Week Eight: Computer Controlled Machining

Assignment and Idea:

This week's assignment was to make something big. I decided to base my design off an iconic feature of my home - an eyebrow dormer. This dormer is one of the first things you see on the roofline when approaching the home from the road. The idea is to turn this iconic element into a design for a potential roadside stand sign for selling flowers or other goods, and experiment with branding and iconography for the work we do here.
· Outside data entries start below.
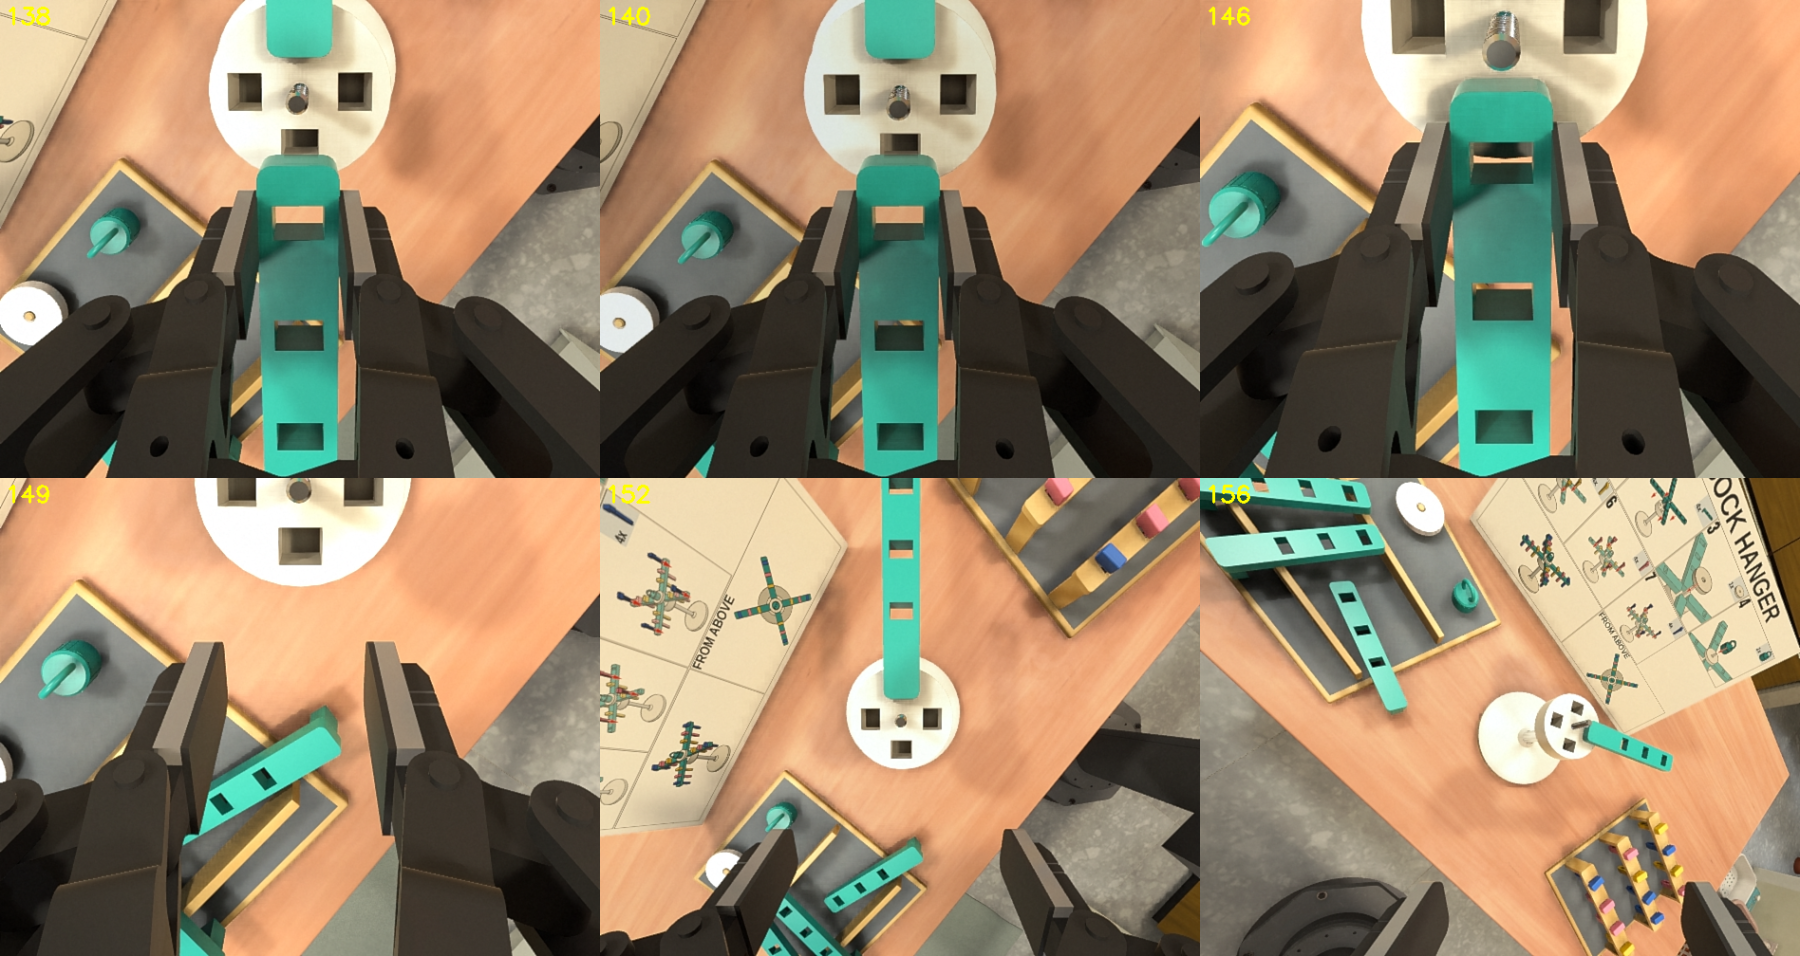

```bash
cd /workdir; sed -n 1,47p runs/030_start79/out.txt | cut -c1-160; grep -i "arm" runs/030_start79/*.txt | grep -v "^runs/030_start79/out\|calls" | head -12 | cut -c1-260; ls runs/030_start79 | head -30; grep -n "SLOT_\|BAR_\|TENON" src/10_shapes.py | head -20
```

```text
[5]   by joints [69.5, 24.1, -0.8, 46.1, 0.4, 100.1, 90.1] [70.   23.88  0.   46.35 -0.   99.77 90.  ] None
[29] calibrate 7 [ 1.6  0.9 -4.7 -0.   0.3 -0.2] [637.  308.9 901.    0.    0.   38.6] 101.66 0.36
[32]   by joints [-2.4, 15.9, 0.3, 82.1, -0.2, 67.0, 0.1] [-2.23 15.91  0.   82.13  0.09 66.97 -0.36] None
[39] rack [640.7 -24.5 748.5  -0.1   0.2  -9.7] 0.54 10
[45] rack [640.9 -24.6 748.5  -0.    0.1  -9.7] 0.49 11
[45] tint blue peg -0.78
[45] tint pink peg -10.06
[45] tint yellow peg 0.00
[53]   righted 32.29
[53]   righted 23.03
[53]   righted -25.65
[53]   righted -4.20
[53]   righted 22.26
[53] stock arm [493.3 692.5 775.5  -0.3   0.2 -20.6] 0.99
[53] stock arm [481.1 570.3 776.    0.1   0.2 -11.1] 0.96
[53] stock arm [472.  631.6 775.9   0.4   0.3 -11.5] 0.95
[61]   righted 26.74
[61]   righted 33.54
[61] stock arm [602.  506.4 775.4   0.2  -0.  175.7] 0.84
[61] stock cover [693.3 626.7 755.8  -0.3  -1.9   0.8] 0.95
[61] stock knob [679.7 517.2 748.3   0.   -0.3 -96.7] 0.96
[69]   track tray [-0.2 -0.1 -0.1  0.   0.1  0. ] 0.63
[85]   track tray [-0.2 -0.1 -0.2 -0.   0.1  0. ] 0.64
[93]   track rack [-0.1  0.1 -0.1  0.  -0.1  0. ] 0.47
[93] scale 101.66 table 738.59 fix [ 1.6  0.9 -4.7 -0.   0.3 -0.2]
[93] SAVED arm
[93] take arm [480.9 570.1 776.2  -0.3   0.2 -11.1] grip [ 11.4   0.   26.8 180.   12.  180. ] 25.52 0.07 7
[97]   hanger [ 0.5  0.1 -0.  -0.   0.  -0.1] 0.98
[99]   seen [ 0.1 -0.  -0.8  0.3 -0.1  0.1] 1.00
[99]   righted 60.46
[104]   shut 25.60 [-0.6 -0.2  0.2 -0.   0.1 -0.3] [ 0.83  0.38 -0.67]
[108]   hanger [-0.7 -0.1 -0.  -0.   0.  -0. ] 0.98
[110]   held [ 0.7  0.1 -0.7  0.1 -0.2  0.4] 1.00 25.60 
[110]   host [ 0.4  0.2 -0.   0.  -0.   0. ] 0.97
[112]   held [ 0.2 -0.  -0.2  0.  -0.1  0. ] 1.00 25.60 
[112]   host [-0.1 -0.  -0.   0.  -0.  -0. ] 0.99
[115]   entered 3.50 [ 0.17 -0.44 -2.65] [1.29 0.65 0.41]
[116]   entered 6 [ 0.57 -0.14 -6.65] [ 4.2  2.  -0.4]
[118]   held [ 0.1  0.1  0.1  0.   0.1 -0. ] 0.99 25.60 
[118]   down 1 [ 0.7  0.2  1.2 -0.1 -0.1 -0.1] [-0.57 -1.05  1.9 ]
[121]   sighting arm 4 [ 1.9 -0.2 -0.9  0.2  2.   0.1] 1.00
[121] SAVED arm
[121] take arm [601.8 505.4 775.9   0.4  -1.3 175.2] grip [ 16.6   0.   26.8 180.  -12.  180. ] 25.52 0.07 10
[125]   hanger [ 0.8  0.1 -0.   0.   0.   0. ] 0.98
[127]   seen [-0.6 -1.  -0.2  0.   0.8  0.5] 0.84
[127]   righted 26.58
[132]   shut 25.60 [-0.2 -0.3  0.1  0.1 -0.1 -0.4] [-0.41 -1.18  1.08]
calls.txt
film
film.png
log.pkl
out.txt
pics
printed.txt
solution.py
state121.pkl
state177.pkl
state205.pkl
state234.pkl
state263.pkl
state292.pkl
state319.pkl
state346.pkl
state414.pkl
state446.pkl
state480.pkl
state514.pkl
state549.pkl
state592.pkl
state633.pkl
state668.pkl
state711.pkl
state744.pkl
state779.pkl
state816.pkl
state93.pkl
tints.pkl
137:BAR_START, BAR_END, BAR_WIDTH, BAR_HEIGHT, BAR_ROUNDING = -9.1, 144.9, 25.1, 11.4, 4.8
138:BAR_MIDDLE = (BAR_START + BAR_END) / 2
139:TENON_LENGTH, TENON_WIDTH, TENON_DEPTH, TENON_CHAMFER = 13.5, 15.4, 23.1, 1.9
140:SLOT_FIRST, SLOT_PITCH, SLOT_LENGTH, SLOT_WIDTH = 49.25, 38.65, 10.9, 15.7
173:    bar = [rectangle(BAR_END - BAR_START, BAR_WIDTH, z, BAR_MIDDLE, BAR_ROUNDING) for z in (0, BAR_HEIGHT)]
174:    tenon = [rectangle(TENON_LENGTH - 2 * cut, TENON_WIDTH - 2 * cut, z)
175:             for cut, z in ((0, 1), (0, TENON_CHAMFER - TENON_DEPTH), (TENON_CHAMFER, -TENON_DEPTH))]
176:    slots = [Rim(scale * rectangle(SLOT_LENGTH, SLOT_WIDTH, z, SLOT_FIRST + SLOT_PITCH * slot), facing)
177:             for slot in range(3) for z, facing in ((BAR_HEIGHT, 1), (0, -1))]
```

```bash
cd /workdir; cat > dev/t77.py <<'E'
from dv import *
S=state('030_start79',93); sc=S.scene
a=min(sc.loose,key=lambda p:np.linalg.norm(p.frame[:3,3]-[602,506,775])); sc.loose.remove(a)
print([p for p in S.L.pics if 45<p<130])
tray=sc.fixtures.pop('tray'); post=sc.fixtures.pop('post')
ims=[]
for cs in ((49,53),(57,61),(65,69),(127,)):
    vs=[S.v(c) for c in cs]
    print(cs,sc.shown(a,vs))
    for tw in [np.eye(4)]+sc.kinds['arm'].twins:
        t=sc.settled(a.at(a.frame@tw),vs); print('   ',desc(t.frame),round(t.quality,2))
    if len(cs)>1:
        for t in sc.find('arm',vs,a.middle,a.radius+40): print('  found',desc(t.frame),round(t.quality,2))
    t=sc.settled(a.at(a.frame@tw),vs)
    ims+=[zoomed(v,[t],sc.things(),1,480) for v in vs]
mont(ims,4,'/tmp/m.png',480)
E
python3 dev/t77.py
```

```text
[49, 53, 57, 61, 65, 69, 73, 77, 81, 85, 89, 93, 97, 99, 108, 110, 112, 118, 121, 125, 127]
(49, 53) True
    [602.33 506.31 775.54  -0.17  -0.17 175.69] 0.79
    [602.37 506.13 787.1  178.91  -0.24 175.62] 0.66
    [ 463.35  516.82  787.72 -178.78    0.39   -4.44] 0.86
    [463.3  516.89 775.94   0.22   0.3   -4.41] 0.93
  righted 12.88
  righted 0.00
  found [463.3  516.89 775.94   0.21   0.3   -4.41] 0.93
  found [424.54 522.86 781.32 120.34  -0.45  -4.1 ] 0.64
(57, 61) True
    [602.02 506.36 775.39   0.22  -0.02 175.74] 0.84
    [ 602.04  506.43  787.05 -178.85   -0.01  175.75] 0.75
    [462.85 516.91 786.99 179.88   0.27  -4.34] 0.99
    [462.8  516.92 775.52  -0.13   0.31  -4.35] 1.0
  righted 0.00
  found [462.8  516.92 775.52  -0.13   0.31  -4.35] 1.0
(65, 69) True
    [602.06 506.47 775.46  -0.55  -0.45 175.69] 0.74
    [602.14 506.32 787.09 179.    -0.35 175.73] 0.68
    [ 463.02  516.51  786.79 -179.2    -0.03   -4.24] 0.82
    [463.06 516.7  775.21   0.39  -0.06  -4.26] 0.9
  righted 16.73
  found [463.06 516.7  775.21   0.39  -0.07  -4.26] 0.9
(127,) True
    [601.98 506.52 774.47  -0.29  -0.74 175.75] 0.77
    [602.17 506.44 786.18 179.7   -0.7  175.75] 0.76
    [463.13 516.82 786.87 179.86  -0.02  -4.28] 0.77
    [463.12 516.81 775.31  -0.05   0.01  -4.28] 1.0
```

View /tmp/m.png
I started by taking a photo while our front roof was being replaced:

Eyebrow Dormer Photo

If we are going to make a sign and cut and mill some straight lines, we would benefit from turning this photo into some vector graphics. I thought I could use Adobe Illustrator and its "trace" feature to do this simply, and got this artful but not helpful image instead:

Adobe Illustrator Trace Image

I revised my plan after speaking with the team at the REEF. They wisely suggested that I consider tracing over the simple geometric shapes by adding a layer over the image, drawing a line in the middle of the dormer, tracing half of the dormer with the line tool, and mirroring over the middle line using the mirroring tool. It felt like a good direction:

Adobe Illustrator Dormer Traced Image

I had half of it traced out with a lot of fine detail:

Adobe Illustrator Traced Half Dormer Image

I dropped the background photo out by unselecting the layer:

Adobe Illustrator Dormer with Background Removed

I selected the lines I wanted to trace, and used the "mirror" function in Adobe Illustrator:

Adobe Illustrator Dormer with Mirrored Lines

... and I had some nice line art of what I wanted to make:

Adobe Illustrator Line Art Dormer Image

If you look closely, some of my lines did not connect, which would lead to an incomplete mill. I had to manually use the line tool to select and straighten many lines, which made me wonder if the mirroring was worth it, but I was eventually able to tidy things up and have nice lines that connected for clean milling and a nice looking export to Fusion360:

Adobe Illustrator Cleaned Dormer Image

I saved my Fusion360 file as a DXF and brought it into the woodshop to import into Carbide Create Pro:

Fusion360 DXF File Imported into Carbide Create Pro

I was working with a 4x4 foot piece of oriented strand board (OSB) plywood, so I defined the milling area to be a few inches smaller than that, but had the goal in mind of making something large enough that you could see it from far away. I set a depth of 1/4 of an inch and started my job:

Carbide Create Pro Milling Area Defined

I quickly realized why this took my classmates so long, as my mill bit kept slipping out, forcing me to stop the machine. The REEF team and I did not want to spend excessive time troubleshooting, but out theories were:

  1. My mill depth was too deep (even though others in class have cut at this depth).
  2. The speed of the mill's tracking of the path was too fast (even though others milled at this speed/pace).
  3. The Shapeoko mill is a good, but not great, product.
Carbide Create Pro Milling in Progress

After a restart with the trimmed G code and 45 minutes of waiting, monitoring, and vacuuming sawdust, the milling was complete!

Milling Complete Image

Milling Complete Image Two

The sign is ready for priming and painting and installation, and the REEF team confirmed that, at just under 4x4 feet in size, I milled the biggest "make something big" piece in the Harvard shop for the 2023 installment of HTMAA!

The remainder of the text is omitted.